The first is i visited my friend who happens to also be a medium. I went for a hearing and boy did Stewart come through. He couldn't stop chatting and she hit on so many things that she couldn't possible have known. Things about both stew and I that are impossible to know that it is frightening. She even told me that i had a friend who was heavily linked to barry manilow - that will be Fi who is a regular there and one of Stews favourite people - and the last person to be with him and me before he died. How strange was that. There were funny moments, touching moments, and heartwarming moments and I think I have gained a little comfort from knowing he is around even if I can't get to talk and touch him. What I wouldn't give for a cuddle off him right now, and a kiss on the top of my head that he always gave me when he walked by. I realise how much I miss him, it isn't getting easier but I know that i will learn to walk alongside the pain, there isn't any way other than that even though there have been times in the last few weeks that I could have curled up into a ball and given up. My kids are my life savers. However bad i feel, I look at them and know i can't give up for their sakes. They are so like their dad. Each of them has a little bit (in some cases a lot) of him in them. Jamie speaks like him and has his sense of humour and knows exactly where he was coming from. Alex is inquisitive and loves cooking just like him and gemma, well poor kid, she is the image of him and every time i look at her Stewart looks back. How can I give up on them?
The other amazing thing to happen is that the charity walk we are arranging in memory of stew to raise money for the hospice he was in has gone live. It is official. The Stewart Rudette Anniversary Walk for men will be held on October 18th 2009, 1 year and 1 day after he died. The link for the walk is http://www.st-gemma.co.uk/forthcoming/stewartr09.htm - the wording is beautiful and i have even been allowed to add a message from us to those taking place. I would love 100 men to take part, more would be better and i would love to raise £5000, the cost of the care given to Stewart whilst he was in. It was a bittersweet moment but I know that by keeping his memory alive and raising money for a wonderful cause will give us the strength to carry on.

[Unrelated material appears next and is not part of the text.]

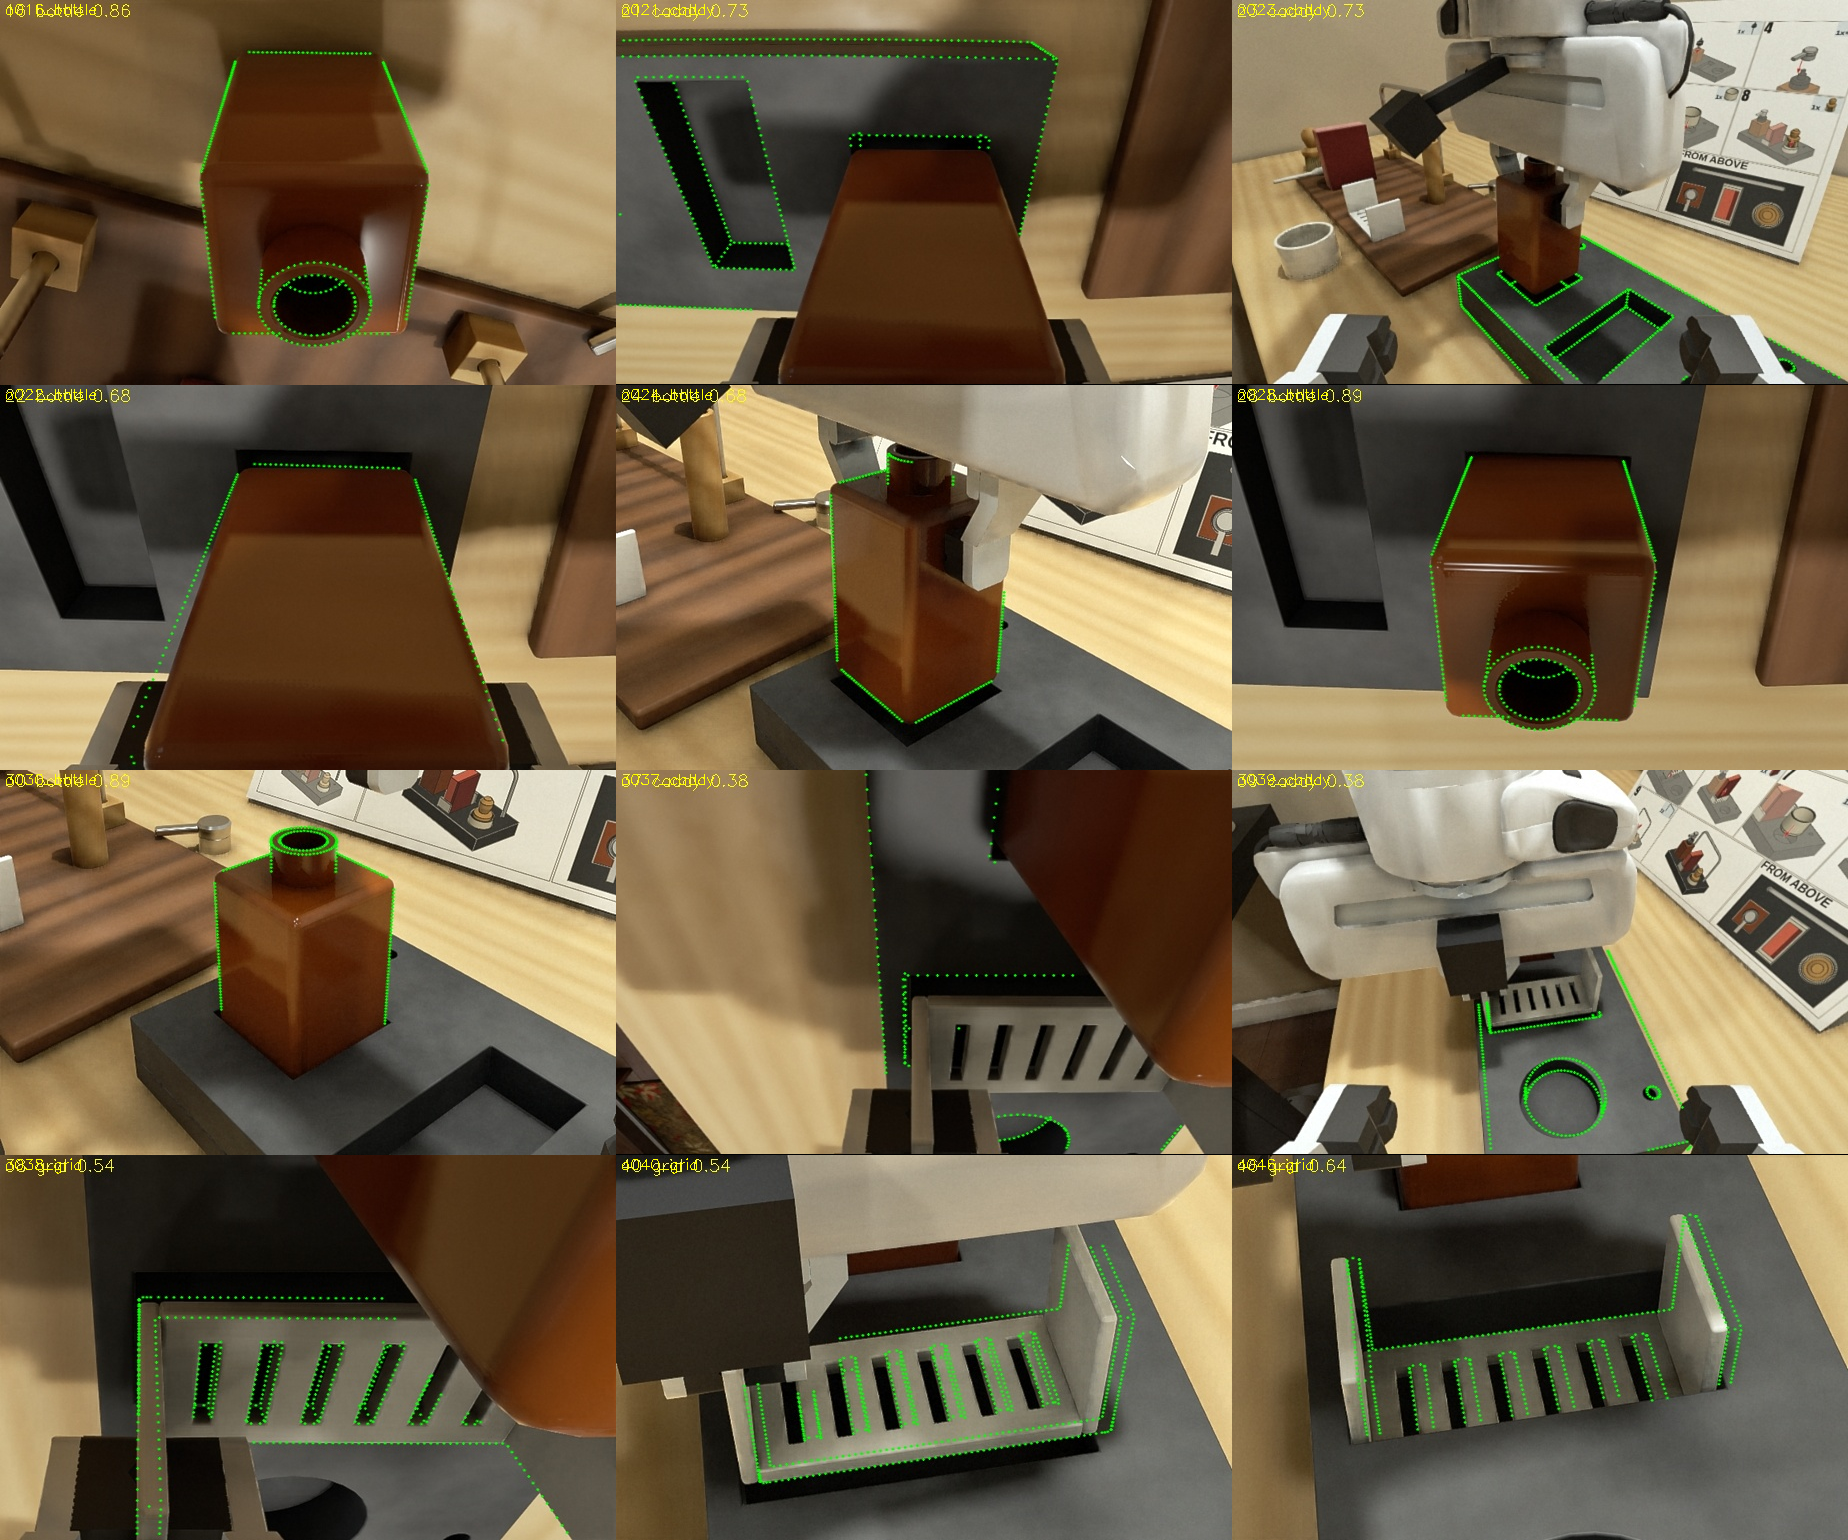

The next few months are going to test us all. We have the consecration of the headstone in September along with the Jewish New Year. It will be hard to be there on the first day as that was the last time Stew went out in public. Last year he was so determined to be in the synagogue for even a short while that I picked him up from the hospice and took him in a wheelchair. We only lasted an hour but I am so pleased to have had the memory of him, Jamie, Alex and my dad sat together one last time. We then face the jewish anniversary of his death (we have a seperate calendar as we go on the lunar calendar as opposed to the english calendar which is by the sun) followed by the anniversary of his death. To help us through that, we have booked a holiday between those two dates in the hope that although we have to get through those days, some sunshine and relaxation in between will bring a little light relief. We are going with my best friend, her husband and kids and although her youngest and gemma don't know we are actually going together yet (they will drive us mad if they did) we are looking forward to it.
I hope that this year will be over and things will start to brighten for us. I know the pain won't go but I also know that once the year is up we have to start living again. Stewart wouldn't want us to be down forever and we must start to look to the future. We will remember him every day, we will miss him every minute of every day but we must make sure we don't waste the lives we have - he wouldn't want that - he believed in living life to the full and in his memory I am going to ensure that the kids live their lives and their dreams and carry on the dream he had for them - to be happy, to be healthy and to have fun - life is too short to waste.